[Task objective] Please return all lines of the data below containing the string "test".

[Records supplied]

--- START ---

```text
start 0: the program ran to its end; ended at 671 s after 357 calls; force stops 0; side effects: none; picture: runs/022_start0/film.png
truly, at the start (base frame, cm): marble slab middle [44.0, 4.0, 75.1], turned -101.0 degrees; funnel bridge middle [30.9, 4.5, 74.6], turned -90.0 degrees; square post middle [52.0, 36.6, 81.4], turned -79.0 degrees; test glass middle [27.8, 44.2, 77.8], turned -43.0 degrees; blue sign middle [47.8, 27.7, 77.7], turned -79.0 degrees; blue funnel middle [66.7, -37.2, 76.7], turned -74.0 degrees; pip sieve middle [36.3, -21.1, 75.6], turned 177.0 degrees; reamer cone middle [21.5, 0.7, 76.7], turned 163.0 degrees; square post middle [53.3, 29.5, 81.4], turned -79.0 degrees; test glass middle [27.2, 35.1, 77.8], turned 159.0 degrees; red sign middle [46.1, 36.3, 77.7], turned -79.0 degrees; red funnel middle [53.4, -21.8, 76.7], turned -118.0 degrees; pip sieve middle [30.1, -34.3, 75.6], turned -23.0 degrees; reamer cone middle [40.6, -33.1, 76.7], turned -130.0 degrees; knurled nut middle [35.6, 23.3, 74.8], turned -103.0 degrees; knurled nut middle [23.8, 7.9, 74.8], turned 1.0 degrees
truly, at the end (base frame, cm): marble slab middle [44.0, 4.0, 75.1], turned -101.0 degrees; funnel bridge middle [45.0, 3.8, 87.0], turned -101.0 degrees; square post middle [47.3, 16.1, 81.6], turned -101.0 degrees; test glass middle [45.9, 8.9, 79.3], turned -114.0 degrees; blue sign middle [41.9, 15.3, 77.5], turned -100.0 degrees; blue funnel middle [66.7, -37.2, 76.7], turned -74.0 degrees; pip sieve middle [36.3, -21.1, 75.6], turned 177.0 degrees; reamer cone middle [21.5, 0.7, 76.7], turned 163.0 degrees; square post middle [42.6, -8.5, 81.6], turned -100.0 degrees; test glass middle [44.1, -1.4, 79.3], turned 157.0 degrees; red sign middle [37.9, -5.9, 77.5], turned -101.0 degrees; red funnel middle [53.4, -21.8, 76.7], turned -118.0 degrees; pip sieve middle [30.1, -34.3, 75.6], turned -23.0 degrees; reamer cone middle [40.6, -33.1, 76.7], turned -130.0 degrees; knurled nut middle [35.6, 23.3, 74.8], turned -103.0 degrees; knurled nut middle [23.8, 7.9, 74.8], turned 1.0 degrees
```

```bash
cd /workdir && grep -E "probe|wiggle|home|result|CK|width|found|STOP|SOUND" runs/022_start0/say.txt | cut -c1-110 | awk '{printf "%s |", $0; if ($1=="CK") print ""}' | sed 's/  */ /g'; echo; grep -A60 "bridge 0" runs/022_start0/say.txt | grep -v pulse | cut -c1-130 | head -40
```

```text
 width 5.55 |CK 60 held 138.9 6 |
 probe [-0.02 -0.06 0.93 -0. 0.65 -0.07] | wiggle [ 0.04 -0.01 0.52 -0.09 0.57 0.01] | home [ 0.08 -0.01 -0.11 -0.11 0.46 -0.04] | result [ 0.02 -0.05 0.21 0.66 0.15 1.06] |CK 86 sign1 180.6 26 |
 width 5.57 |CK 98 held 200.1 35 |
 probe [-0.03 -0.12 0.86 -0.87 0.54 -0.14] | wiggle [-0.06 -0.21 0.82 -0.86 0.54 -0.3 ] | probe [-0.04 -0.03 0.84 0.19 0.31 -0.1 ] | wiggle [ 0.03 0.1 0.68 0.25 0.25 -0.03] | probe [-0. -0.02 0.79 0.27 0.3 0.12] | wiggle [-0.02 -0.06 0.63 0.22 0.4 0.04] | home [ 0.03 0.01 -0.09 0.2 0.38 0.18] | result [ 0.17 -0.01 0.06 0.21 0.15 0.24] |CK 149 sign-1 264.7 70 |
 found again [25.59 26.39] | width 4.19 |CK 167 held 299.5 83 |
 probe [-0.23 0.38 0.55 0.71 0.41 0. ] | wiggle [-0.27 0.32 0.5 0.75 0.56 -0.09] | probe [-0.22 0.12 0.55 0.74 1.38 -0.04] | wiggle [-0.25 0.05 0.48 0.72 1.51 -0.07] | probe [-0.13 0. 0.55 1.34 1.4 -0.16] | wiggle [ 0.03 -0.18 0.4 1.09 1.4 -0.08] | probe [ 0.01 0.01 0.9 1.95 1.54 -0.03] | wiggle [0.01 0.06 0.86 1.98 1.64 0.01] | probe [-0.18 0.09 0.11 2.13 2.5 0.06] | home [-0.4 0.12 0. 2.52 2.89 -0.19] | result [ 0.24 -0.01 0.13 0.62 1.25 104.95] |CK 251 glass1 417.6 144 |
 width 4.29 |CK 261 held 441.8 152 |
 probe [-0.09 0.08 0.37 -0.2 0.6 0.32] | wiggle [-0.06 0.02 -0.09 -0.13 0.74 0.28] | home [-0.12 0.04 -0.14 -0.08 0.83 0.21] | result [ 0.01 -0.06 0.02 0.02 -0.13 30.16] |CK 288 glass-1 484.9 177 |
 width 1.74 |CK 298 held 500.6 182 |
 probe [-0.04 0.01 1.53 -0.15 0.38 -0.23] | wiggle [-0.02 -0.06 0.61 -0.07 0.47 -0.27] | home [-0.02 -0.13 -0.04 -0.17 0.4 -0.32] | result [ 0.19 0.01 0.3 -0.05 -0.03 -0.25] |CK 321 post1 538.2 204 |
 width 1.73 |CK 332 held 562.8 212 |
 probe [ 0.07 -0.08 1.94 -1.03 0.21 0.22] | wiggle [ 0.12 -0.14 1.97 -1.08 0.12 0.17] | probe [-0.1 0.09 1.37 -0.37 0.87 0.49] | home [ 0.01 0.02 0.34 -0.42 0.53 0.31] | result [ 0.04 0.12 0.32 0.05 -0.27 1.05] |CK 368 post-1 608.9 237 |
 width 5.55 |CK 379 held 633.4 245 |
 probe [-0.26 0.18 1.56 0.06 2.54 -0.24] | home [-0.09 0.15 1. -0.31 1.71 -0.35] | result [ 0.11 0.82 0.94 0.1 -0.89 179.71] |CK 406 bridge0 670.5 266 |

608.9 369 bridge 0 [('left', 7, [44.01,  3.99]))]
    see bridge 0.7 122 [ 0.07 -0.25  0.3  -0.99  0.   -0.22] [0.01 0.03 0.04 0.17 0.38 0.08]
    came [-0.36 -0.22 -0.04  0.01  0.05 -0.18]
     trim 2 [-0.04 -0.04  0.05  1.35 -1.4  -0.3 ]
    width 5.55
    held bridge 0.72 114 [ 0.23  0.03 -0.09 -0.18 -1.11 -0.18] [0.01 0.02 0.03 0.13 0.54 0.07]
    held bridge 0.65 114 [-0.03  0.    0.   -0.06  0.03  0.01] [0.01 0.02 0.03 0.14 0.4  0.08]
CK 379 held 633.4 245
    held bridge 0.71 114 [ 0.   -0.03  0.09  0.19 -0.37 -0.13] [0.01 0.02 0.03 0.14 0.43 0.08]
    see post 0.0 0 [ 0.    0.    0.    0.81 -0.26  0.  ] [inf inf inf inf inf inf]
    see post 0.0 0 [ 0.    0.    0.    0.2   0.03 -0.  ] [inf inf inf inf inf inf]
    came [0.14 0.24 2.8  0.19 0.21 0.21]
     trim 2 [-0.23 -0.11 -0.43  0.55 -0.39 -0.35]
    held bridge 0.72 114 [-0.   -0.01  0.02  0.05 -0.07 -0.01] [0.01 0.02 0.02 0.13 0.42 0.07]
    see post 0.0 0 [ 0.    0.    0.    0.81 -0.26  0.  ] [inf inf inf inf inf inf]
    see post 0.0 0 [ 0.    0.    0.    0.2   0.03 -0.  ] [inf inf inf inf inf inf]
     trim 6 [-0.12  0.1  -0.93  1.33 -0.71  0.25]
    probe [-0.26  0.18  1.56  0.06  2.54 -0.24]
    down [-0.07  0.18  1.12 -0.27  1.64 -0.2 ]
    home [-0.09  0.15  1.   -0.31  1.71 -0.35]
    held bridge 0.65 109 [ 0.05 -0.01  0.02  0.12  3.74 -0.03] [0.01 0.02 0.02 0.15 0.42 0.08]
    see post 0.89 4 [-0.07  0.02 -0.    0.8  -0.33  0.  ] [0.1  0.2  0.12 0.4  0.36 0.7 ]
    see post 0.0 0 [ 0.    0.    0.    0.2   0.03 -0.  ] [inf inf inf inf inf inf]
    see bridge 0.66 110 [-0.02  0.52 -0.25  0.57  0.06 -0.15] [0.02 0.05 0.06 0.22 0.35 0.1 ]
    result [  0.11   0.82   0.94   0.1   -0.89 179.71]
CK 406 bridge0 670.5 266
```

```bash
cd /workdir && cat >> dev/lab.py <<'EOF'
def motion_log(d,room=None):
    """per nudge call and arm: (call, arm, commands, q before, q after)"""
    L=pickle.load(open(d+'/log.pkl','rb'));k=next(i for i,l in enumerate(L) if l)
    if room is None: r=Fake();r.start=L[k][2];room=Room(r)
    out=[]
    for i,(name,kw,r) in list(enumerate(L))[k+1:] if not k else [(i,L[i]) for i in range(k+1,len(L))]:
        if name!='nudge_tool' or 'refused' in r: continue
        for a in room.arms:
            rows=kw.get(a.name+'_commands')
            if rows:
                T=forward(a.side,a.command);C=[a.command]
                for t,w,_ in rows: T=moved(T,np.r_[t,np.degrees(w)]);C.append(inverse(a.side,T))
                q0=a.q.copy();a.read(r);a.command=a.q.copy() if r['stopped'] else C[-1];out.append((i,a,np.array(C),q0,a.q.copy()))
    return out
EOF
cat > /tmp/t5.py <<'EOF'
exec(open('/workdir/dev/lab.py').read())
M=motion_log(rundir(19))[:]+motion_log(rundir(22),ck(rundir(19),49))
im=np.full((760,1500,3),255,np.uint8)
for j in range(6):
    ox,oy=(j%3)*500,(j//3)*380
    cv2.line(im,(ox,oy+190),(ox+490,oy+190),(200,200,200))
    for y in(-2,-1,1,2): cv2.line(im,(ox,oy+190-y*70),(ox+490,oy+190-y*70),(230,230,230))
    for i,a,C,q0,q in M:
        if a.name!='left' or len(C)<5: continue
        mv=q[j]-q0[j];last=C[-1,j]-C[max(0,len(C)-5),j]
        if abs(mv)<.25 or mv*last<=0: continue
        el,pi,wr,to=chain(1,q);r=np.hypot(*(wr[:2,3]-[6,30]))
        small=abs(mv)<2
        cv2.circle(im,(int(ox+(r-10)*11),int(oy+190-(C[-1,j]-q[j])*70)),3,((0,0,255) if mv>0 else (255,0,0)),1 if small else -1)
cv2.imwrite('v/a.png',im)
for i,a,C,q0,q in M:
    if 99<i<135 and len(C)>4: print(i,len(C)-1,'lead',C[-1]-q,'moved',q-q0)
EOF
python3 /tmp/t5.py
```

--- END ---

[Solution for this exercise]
truly, at the start (base frame, cm): marble slab middle [44.0, 4.0, 75.1], turned -101.0 degrees; funnel bridge middle [30.9, 4.5, 74.6], turned -90.0 degrees; square post middle [52.0, 36.6, 81.4], turned -79.0 degrees; test glass middle [27.8, 44.2, 77.8], turned -43.0 degrees; blue sign middle [47.8, 27.7, 77.7], turned -79.0 degrees; blue funnel middle [66.7, -37.2, 76.7], turned -74.0 degrees; pip sieve middle [36.3, -21.1, 75.6], turned 177.0 degrees; reamer cone middle [21.5, 0.7, 76.7], turned 163.0 degrees; square post middle [53.3, 29.5, 81.4], turned -79.0 degrees; test glass middle [27.2, 35.1, 77.8], turned 159.0 degrees; red sign middle [46.1, 36.3, 77.7], turned -79.0 degrees; red funnel middle [53.4, -21.8, 76.7], turned -118.0 degrees; pip sieve middle [30.1, -34.3, 75.6], turned -23.0 degrees; reamer cone middle [40.6, -33.1, 76.7], turned -130.0 degrees; knurled nut middle [35.6, 23.3, 74.8], turned -103.0 degrees; knurled nut middle [23.8, 7.9, 74.8], turned 1.0 degrees
truly, at the end (base frame, cm): marble slab middle [44.0, 4.0, 75.1], turned -101.0 degrees; funnel bridge middle [45.0, 3.8, 87.0], turned -101.0 degrees; square post middle [47.3, 16.1, 81.6], turned -101.0 degrees; test glass middle [45.9, 8.9, 79.3], turned -114.0 degrees; blue sign middle [41.9, 15.3, 77.5], turned -100.0 degrees; blue funnel middle [66.7, -37.2, 76.7], turned -74.0 degrees; pip sieve middle [36.3, -21.1, 75.6], turned 177.0 degrees; reamer cone middle [21.5, 0.7, 76.7], turned 163.0 degrees; square post middle [42.6, -8.5, 81.6], turned -100.0 degrees; test glass middle [44.1, -1.4, 79.3], turned 157.0 degrees; red sign middle [37.9, -5.9, 77.5], turned -101.0 degrees; red funnel middle [53.4, -21.8, 76.7], turned -118.0 degrees; pip sieve middle [30.1, -34.3, 75.6], turned -23.0 degrees; reamer cone middle [40.6, -33.1, 76.7], turned -130.0 degrees; knurled nut middle [35.6, 23.3, 74.8], turned -103.0 degrees; knurled nut middle [23.8, 7.9, 74.8], turned 1.0 degrees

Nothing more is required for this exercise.